Postby canaan on Thu May 24, 2012 9:58 am

PITTSBURGH, PA (AP) -- LGPWF Commissioner Canaan released a statement this morning in regards to a botched press conference earlier in the week. The letter is as follows:

Dear Fans of the LGPWF,

We began this federation with a yearning for a true sport wrestling experience, not based on t-shirt sales and stale ideas. We came with the best intentions and a Bully had to throw our inaugural address into a tizzy. We will prevail over these antics and will provide a quality sports product The wrestling world depends on us. The incidents of this bully and of the inside informer on twitter, known as @LGPWF_insider, will be found and dealt with.

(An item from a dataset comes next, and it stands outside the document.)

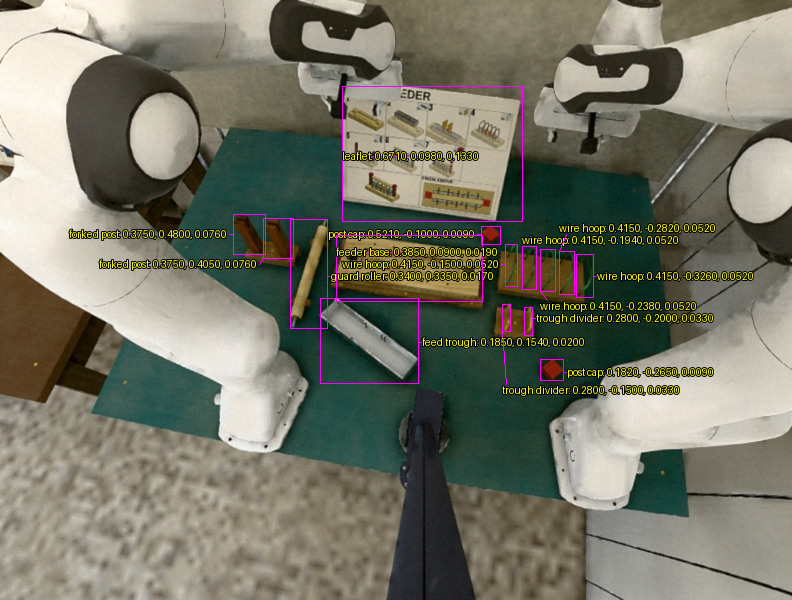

That being said, I am going to announce that our first show will be on May 30th, 2012. This Wrestling Revolution event will be a lead-in for the upcoming June 4th Monday Night Showdown. We will have 1 event--A Royal Rumble-style event that will determine the LGPWF's first World Heavyweight Champion. The rules of the event are standard, over-the-top and you are eliminated kind of affair, until there are 2 participants remaining. At that time, there will only be a victor by pinfall or submission. The victor must be the last man standing. I will act as the referee for this event to make sure the match is called the way the Federation wants it to be called--the right way.

At this time, I will be listing the active participants in this Last Man Standing event. They are as follows and are in the order in which they are to be announced into the ring. I have added some of my henchmen to the games to make sure the participants are truly tested and capable of leading this Federation as champion.

1. Zane A. Sylum
2. Abraham Jabroniwitz
3. Ob Gyn Kenobi
4. Jay Tee Oharrgh
5. The Bridge
6. Morkle "The Firm" Munson
7. Minimum Talbeaux
8. Stargazer
9. Johnny Zontal
10. Sean "Too Sexy" Styles
11. Some. Handsome. Ass. Dude.
12. The Ayatollah
See you Wednesday, folks.


__________________________________________________

FAQ: well, okay? how do i win?

For this event, you will have to cut a promo (at most 1x/day). You dont really know anything about these people besides their name so you are going to have to promote yourself more than anything else. You can make your promos as long or as short as you'd like. You can be anywhere and do anything (board friendly). use italicized, bracketed text to separate your scene drawing/direction from your speech and the speech of whoever else is in your scene. DO NOT use other wrestlers in your scenes unless you have their permission and it is PM'ed to me by both parties prior to doing so. If you are planning to gang up as a team, please PM me ahead of wednesday so it can be written into the storyline. If you have a catch phrase, use it. If you want to be the shadow in a dark basement, make sure you get across what is going on. PAINT THE PICTURE. let everybody know who you are, what your intentions are, etc. Be Creative. DONT FORGET THAT YOU CAN INCLUDE YOUTUBE, COLORED TEXT, ETC TO MAKE YOUR PROMOS STAND OUT.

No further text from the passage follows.